Rodericus was a French composer of the 14th century.
Rodericus is known through a single ballade attributed to him in the Chantilly Codex as S. Uciredor, which is an anadrome of "Rodericus". [1] The piece, Angelorum Psalat, is in two voices and is an exemplary work of the Ars subtilior style, with many similarities to works of Jacob Senleches. Angelorum Psalat exhibits considerable rhythmic complexity [2] and its text employs contrasting imagery of original sin and the harmony of the spheres, a common poetic device of the age. [3]
Nothing is known of Rodericus's life, although Gilbert Reaney suggested that he is Rodrigo de la Guitarra, since Rodrigo is the only known contemporaneous musician with the same name. [4] However, this Rodrigo appears in Toledo as late as 1458, which would have made him extraordinarily long-lived, even assuming he composed maturely from a young age. No other supporting evidence had arisen since Reaney's conjecture. [5]

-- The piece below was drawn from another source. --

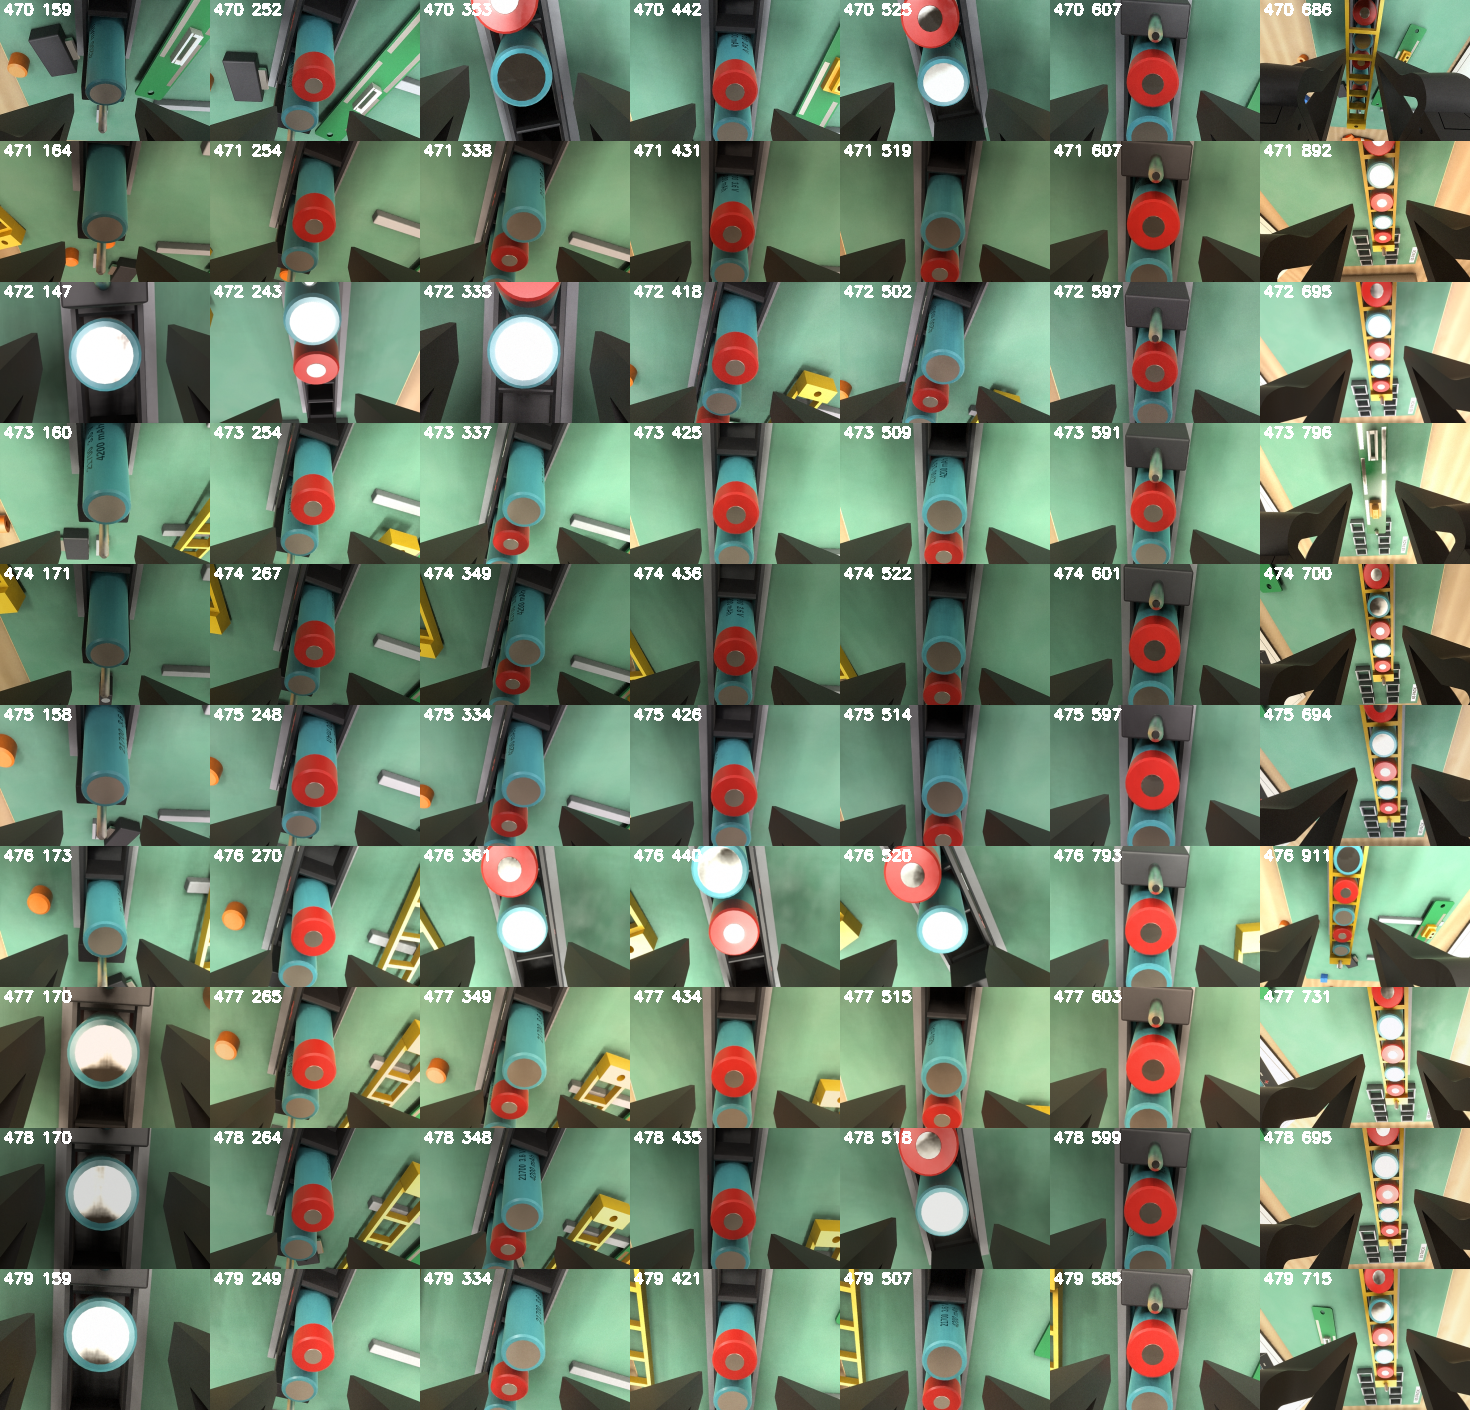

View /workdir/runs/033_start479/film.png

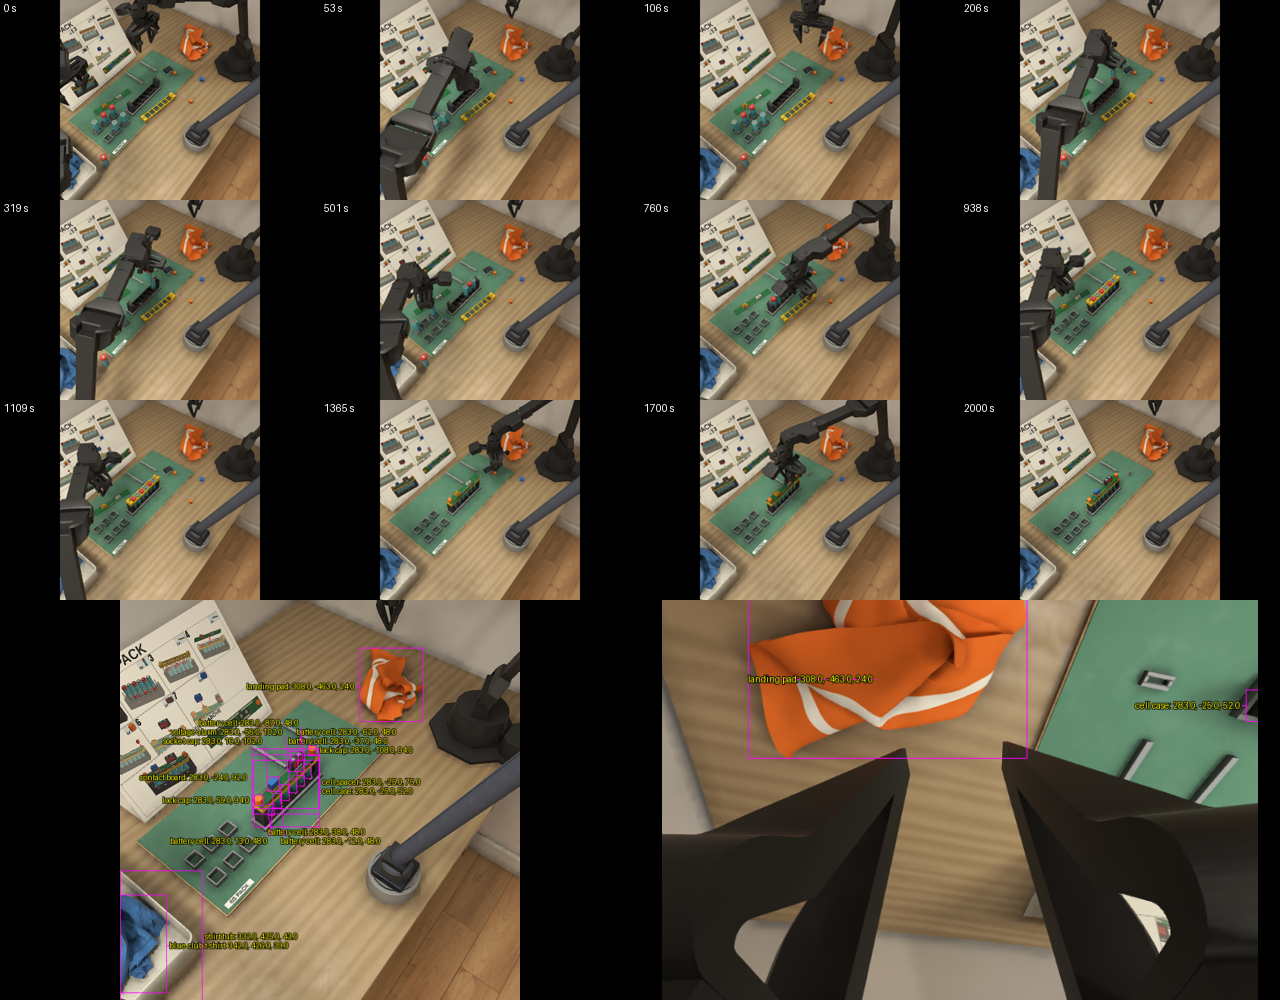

Crawford Young suggested in 2008 that Rodericus is the musician and clergyman Johannes Rogerii. [6] Young argues that the author of Angelorum Psalat must have been an extremely well developed composer and musician. Rogerii is a plausible candidate, since his terms of service in various courts closely tracked with those of composers whose style resembles that developed in Angelorum Psalat. He preceded Jacob Senleches at the cardinal's court in Aragon and was contemporaneous or nearly so with composers such as Hasprois and Guido de Lange at the court of Pope Benedict XIII. Guido makes use of the semiminima very similarly to Rodericus. Young's main argument is the veiled reference to Pope Innocent VII, who appears in the last word of the ballade as "Innocui" (innocent) with an otherwise unmotivated first initial letter. In other sections of the ballade there are other letters "i" as initials, or an "in" aside from the meter of the poem, indicating that this "in" is a wild beast corrupting the unity of the world, or the papal world, since pope Benedict, for whom Rogerii worked, felt himself to be the true pope: "in retro mordens ut fera pessima" (in ...: retreat! biting wild horrible beast). [7] Rogerii also named himself "Vatignies", apparently after a little northern French community until today (Wattignies), [8] in the close vicinity of either Senlecques or Salesches, where the composer Senleches may have come from. Senleches was the main reference point for the new signs for subtle note values used in "Angelorum psalat". In his later years, Rogerii was a distinguished member of the papal chapel, which he reentered in 1396 earning the commendation "omnes et singule exemptiones, immunitates, franchisie ac libertates capellanorum et familiarum" [9]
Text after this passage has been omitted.